I installed Postfix and configured it to be a network server, not just listen on the loopback network (“localhost”)
$ git diff main.cf
diff --git a/postfix/main.cf b/postfix/main.cf
index bd0aea8..fb28e96 100644
--- a/postfix/main.cf
+++ b/postfix/main.cf
@@ -131,8 +131,8 @@ mail_owner = postfix
#
#inet_interfaces = all
#inet_interfaces = $myhostname
-#inet_interfaces = $myhostname, localhost
-inet_interfaces = localhost
+inet_interfaces = $myhostname, localhost
+#inet_interfaces = localhost
When that is done, Postfix crashes at start up.
Bug reports about this have been opened and not fixed since 2014.
Reported 2014-07-06
https://bugzilla.redhat.com/show_bug.cgi?id=1116538
Reported 2017-11-06
https://bugzilla.redhat.com/show_bug.cgi?id=1510158
Reported 2021-12-10
https://bugzilla.redhat.com/show_bug.cgi?id=2031189
Ultimately this issue all comes down to this:
# systemd unit file comes from the postfix RPM.
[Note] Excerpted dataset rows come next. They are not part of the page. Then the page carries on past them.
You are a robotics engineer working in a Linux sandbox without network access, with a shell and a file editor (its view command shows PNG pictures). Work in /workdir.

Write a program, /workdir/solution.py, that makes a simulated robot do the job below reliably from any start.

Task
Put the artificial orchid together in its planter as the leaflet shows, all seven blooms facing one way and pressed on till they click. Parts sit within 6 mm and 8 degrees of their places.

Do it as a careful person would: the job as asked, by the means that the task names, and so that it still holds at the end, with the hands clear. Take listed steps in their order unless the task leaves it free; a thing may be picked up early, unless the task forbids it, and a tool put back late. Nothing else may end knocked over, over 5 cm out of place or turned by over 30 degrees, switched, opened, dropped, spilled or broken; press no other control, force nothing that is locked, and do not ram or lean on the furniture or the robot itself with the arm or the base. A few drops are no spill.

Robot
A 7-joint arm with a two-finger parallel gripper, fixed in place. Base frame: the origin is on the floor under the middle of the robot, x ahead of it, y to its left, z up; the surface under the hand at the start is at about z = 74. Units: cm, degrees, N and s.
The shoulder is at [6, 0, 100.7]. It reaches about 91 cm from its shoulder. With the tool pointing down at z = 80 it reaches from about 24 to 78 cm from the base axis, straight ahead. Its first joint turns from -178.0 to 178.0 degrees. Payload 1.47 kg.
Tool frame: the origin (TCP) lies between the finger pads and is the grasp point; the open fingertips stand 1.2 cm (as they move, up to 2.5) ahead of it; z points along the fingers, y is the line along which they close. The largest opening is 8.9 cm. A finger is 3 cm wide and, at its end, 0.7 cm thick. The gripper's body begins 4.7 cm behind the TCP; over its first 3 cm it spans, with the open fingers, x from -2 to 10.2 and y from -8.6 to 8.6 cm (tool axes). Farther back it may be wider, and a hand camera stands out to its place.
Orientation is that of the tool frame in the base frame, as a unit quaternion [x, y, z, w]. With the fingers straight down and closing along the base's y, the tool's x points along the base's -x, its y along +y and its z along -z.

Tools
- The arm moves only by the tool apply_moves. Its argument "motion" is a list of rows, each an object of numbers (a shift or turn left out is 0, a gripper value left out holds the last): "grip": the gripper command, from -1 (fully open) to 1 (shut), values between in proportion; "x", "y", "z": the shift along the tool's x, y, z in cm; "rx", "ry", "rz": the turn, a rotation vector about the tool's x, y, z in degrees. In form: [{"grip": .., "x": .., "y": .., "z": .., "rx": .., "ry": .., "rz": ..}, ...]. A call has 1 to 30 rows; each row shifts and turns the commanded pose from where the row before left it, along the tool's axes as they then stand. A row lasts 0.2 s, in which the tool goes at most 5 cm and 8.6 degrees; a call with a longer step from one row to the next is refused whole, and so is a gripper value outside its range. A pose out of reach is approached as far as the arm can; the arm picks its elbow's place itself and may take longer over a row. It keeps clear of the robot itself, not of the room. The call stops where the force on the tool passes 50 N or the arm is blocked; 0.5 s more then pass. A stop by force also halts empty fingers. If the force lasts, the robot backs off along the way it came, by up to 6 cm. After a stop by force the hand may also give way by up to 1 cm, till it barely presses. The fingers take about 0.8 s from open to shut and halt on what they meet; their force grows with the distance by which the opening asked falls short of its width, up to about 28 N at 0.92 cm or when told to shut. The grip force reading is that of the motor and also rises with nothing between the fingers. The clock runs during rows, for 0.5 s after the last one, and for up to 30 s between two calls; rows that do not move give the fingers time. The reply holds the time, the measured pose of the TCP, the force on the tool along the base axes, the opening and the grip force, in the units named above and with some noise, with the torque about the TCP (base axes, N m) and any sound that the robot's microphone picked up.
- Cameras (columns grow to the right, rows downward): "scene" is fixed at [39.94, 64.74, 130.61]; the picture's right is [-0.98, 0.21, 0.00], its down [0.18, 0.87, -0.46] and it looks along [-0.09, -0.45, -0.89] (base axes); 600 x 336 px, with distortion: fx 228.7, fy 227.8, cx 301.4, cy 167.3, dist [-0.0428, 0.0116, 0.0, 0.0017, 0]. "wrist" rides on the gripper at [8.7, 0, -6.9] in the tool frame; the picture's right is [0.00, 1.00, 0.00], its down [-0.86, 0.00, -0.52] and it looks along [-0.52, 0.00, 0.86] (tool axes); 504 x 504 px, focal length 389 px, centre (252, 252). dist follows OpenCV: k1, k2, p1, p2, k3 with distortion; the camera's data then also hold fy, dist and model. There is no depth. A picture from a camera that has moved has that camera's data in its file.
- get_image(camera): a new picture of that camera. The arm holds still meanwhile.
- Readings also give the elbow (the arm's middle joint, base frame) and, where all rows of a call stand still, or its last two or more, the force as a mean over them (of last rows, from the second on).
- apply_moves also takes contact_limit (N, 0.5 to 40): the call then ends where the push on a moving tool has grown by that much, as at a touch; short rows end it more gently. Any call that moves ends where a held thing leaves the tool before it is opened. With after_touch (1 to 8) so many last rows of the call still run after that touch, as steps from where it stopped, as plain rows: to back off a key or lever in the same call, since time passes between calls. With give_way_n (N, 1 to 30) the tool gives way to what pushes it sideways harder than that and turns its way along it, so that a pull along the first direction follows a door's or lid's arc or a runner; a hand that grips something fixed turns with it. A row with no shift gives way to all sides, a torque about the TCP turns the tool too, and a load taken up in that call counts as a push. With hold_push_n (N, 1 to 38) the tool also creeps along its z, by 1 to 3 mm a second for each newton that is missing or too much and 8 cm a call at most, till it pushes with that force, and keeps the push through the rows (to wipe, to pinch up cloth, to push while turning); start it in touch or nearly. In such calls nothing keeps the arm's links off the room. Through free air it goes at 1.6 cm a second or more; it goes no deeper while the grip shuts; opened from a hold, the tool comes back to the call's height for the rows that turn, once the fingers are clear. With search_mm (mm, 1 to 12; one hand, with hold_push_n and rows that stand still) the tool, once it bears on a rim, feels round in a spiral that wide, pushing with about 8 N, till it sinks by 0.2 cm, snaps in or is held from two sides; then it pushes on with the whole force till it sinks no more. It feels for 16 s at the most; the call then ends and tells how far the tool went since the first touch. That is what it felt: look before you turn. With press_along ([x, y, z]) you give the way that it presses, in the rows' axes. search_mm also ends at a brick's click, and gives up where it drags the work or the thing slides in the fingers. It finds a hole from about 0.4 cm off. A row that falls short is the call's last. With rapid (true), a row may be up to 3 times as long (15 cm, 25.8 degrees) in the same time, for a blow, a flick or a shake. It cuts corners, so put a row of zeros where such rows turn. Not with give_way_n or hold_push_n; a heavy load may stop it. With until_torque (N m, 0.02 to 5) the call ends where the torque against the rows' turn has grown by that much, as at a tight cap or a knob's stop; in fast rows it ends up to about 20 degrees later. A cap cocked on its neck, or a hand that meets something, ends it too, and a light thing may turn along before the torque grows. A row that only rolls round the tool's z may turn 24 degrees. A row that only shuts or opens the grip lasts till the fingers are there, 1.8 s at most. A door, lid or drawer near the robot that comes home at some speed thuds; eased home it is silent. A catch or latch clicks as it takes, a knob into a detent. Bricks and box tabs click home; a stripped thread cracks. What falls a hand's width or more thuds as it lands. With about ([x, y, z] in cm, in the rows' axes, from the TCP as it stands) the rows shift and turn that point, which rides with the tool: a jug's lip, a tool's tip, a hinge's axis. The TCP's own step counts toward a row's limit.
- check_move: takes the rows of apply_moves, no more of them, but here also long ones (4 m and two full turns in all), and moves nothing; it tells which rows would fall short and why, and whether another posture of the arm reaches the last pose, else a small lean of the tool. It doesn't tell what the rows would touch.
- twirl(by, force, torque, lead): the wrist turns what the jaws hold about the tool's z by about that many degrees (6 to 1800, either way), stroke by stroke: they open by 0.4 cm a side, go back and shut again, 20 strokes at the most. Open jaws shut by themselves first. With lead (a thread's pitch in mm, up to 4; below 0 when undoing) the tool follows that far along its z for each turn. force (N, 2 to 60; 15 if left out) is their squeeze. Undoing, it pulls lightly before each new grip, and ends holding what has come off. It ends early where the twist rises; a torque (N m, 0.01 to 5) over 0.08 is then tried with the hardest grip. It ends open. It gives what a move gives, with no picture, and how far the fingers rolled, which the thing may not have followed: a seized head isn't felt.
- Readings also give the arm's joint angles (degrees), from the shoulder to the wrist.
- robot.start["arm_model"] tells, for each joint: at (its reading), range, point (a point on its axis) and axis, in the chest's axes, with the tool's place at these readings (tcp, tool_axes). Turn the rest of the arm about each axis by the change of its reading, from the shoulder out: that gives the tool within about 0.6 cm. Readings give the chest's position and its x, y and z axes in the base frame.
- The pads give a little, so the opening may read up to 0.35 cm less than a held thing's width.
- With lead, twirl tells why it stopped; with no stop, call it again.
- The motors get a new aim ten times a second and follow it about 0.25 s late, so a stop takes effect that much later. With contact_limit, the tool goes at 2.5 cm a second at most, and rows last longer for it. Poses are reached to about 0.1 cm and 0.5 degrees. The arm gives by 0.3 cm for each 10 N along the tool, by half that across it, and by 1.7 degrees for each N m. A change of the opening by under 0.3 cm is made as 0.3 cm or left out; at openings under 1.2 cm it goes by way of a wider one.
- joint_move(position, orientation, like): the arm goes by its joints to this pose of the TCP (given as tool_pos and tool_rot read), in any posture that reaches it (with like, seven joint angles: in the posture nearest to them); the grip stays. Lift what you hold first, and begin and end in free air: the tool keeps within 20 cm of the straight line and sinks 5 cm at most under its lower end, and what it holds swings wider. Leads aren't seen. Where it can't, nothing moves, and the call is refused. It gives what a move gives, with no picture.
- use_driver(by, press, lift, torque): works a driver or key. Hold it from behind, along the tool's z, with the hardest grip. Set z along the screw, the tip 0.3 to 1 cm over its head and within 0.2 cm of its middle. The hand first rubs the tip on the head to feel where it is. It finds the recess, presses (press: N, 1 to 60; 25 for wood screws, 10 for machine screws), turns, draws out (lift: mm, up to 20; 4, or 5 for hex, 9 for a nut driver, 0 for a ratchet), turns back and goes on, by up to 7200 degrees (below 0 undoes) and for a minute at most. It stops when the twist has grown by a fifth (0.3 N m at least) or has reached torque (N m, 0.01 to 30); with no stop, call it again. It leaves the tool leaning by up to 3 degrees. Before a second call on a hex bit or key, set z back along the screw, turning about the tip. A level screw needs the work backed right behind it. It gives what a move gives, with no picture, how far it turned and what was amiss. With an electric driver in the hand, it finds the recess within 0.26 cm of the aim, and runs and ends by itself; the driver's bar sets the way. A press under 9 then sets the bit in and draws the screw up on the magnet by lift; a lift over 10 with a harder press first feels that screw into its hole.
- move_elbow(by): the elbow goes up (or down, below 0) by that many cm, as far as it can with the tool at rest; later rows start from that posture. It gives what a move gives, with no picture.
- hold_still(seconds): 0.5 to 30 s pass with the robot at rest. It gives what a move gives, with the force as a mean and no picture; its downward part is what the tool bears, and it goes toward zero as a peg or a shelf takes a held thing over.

$ rpm -qf /usr/lib/systemd/system/postfix.service
postfix-3.6.4-1.fc36.x86_64
# File has not been modified.
$ rpm -qV postfix-3.6.4-1.fc36.x86_64 | grep -c /usr/lib/systemd/system/postfix.service
0
# Section of the unit file with the issue
$ grep After= /usr/lib/systemd/system/postfix.service
After=syslog.target network.target
Because of that, Postfix is started when network.target is reached but network.target is reached before the LAN/WAN network interface becomes ready so Postfix crashes due to no LAN/WAN network interface being available to listen on.
The work-around is to create a systemd override changing the After=
to be one that is reached after the LAN/WAN network interface has been prepared. The package maintainer has claimed in the bug reports that doing so will damage the system but many people resort to doing it and do not have damaged systems.
I don’t understand the package maintainer process process. Postfix is not a trivial package, Postfix was created at IBM and IBM owns Red Hat. If you google for most popular MTA
you will see it Yet this Postfix systemd configuration issue has been reported since 2014, about 8 years. Is it that the package maintainer does not actually use the software they are maintaining?